経済誌に倒産危険度で選ばれた企業(2019年)の貸借対照表推移チャート
週刊ダイヤモンドの記事で倒産危険度ワースト30(2019年)に選ばれていた会社のBS推移

貸借対照表の推移を見ると各社各様、小僧寿しやフルッタフルッタのように連続赤字で年々純資産が溶けていったような会社もあれば、中村超硬のように純資産比率45%台から一転して債務超過に陥った会社もあります。次は各段階利益率。

経済誌に倒産危険度で選ばれた企業(2019年)の各段階利益推移チャート
週刊ダイヤモンドの記事で倒産危険度ワースト30(2019年)に選ばれていた会社の各段階利益推移

見たまま業績不振のチャートが並んだ感じですが、営業利益ならともかく売上総利益(粗利)の段階で既に赤字になっているところもあります。一方で一部の会社には復調の兆しがあるようにも思えます。なお、エディアについては昨年度まで単独のみで連結決算がなかったため1年分の表示となっています。気になる方は本サイトで非連決算のチャートを参照下さい。次は支払能力を示す流動比率。

経済誌に倒産危険度で選ばれた企業(2019年)の流動比率推移チャート
週刊ダイヤモンドの記事で倒産危険度ワースト30(2019年)に選ばれていた会社の流動比率

流動比率は、一般に最低でも1倍以上とか言われますが、お金の回転が早い業種によっては0.5倍程度でも普通だったりするので一概に悪いとは言えません。資産側は青っぽい色までが資金化しやすい当座資産を表していますが、小僧寿しとフルッタフルッタはかなり厳しそうです。その他の会社では流動比率としてはそれほど悪そうには見えません。特にfonfun社については、流動、固定を合わせた全負債よりも現預金の方が多く、財務的には余裕がありそうです。同誌の危険度の評価は、売上高、純損益、有利子負債、利益剰余金をベースにしているようですが、最初の3つはここまでで登場しているので、残りは利益剰余金です。各社の株主資本の内訳を見てみます(以下のチャートは、財務分析チャート画面で、BSを表示し純資産を表すピンクのブロックをクリック(タップ)すると表示されます)。

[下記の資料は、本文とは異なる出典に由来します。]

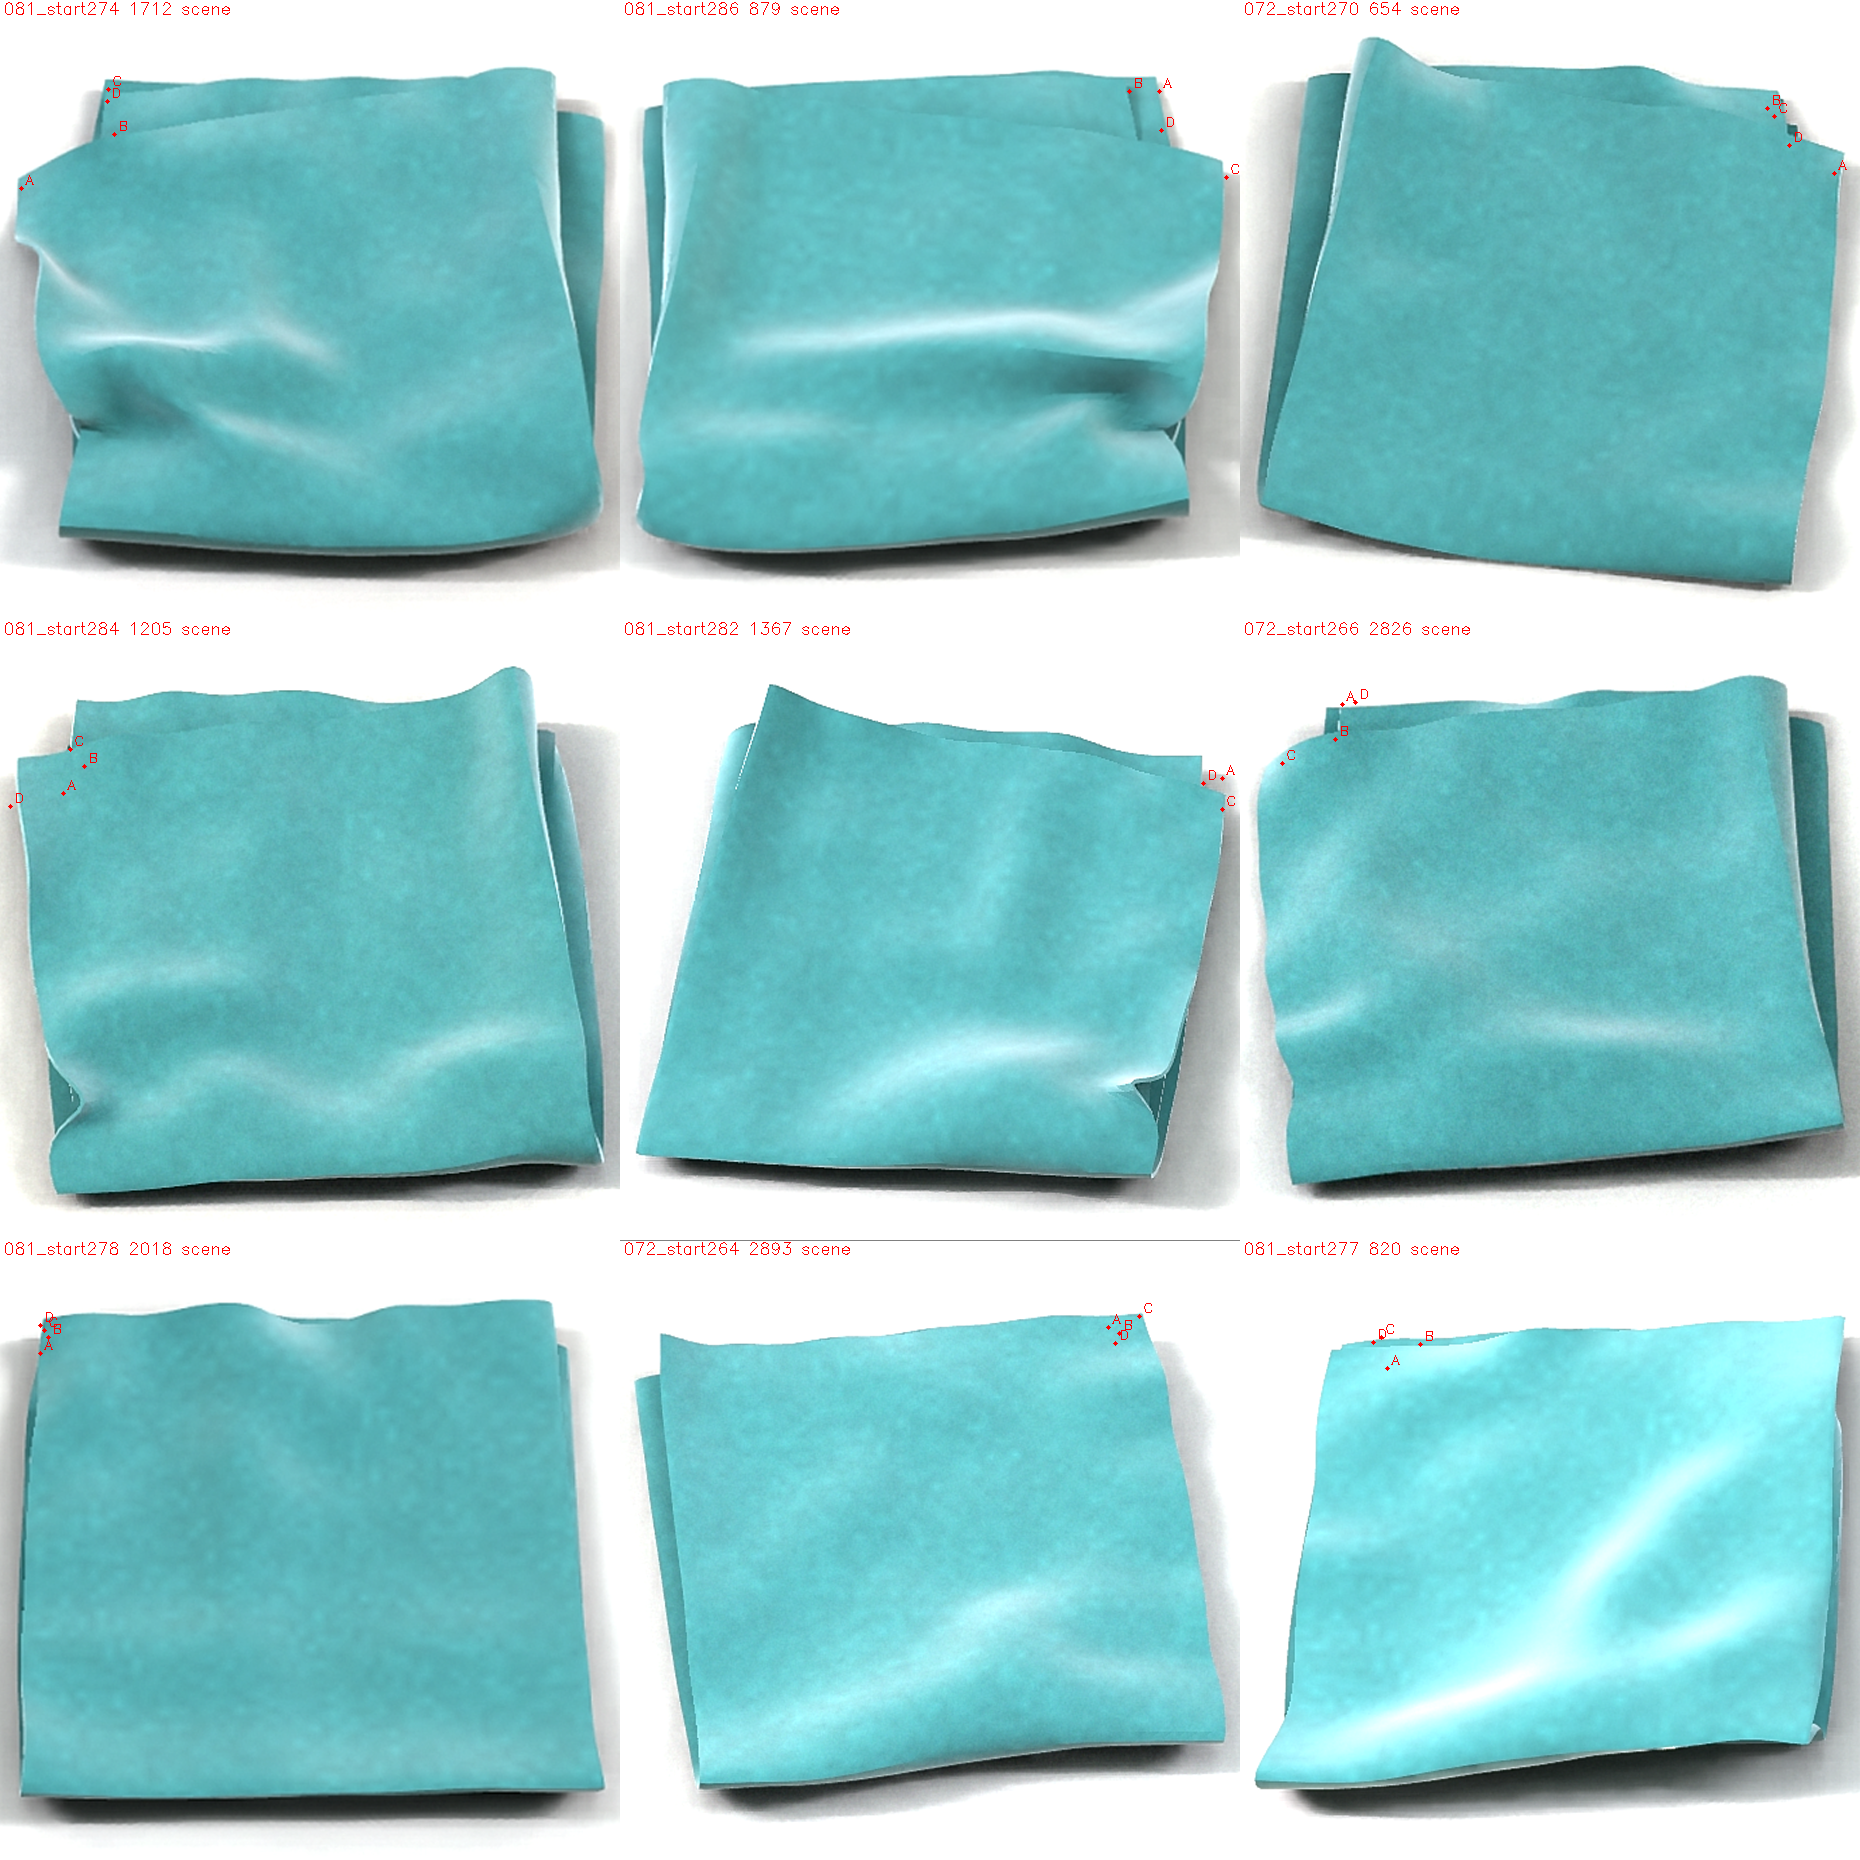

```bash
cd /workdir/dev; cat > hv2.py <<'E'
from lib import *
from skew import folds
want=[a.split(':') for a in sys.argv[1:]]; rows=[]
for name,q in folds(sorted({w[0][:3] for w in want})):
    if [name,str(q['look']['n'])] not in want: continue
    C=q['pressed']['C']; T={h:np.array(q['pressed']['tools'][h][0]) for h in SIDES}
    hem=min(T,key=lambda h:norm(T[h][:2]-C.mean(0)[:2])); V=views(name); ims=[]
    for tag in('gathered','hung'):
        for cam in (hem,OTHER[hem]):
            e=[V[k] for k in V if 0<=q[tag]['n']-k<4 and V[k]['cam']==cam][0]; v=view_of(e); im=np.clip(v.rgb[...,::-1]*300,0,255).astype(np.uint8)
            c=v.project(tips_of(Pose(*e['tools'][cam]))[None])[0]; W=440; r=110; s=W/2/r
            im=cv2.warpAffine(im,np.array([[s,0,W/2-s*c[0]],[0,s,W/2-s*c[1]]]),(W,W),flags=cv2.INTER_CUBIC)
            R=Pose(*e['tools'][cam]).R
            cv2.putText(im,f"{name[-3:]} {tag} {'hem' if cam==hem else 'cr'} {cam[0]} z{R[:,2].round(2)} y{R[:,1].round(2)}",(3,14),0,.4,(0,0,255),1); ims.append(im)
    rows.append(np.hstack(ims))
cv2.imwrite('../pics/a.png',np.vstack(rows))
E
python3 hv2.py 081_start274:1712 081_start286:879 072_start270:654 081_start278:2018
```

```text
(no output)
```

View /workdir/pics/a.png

経済誌に倒産危険度で選ばれた企業(2019年)の株主資本推移チャート
週刊ダイヤモンドの記事で倒産危険度ワースト30(2019年)に選ばれていた会社の株主資本明細推移

利益剰余金も全社マイナスです。当然ながら債務超過の3社は株主資本が純額でマイナスです。先に触れたfonfun社については、利益剰余金は約▲25億円、株主資本も純額で3億円程まできており、このままだと債務超過も時間の問題ということでのワースト6位なのかも知れません。なお、利益率チャートにもその兆しはありますが、業績自体は回復基調のようで、同社のIRを見たところ今期第一四半期は黒字に転換しているようです。fonfunという会社は今日初めて知ったのですが、ぜひ通期黒字を達成して反転攻勢していただきたいものです。

ところで利益剰余金がマイナスといってもそれ自体は借金というわけではなく、いつまでに返済するとか金利がどうのという話でもありません。企業の業績によって年々積もっていくものですし、それ自体で破綻リスクの評価をするというのはちょっと意外な感じもしました。公開中の財務チャートシステムでは、スタックチャート上のブロックをクリックすれば個別の明細チャートを表示できるので、利益剰余金については明細チャートで見れれば十分かと思っていましたが、今後調査してこの科目にまつわる有効な財務指標があれば別途チャート化も検討してみたいと思います。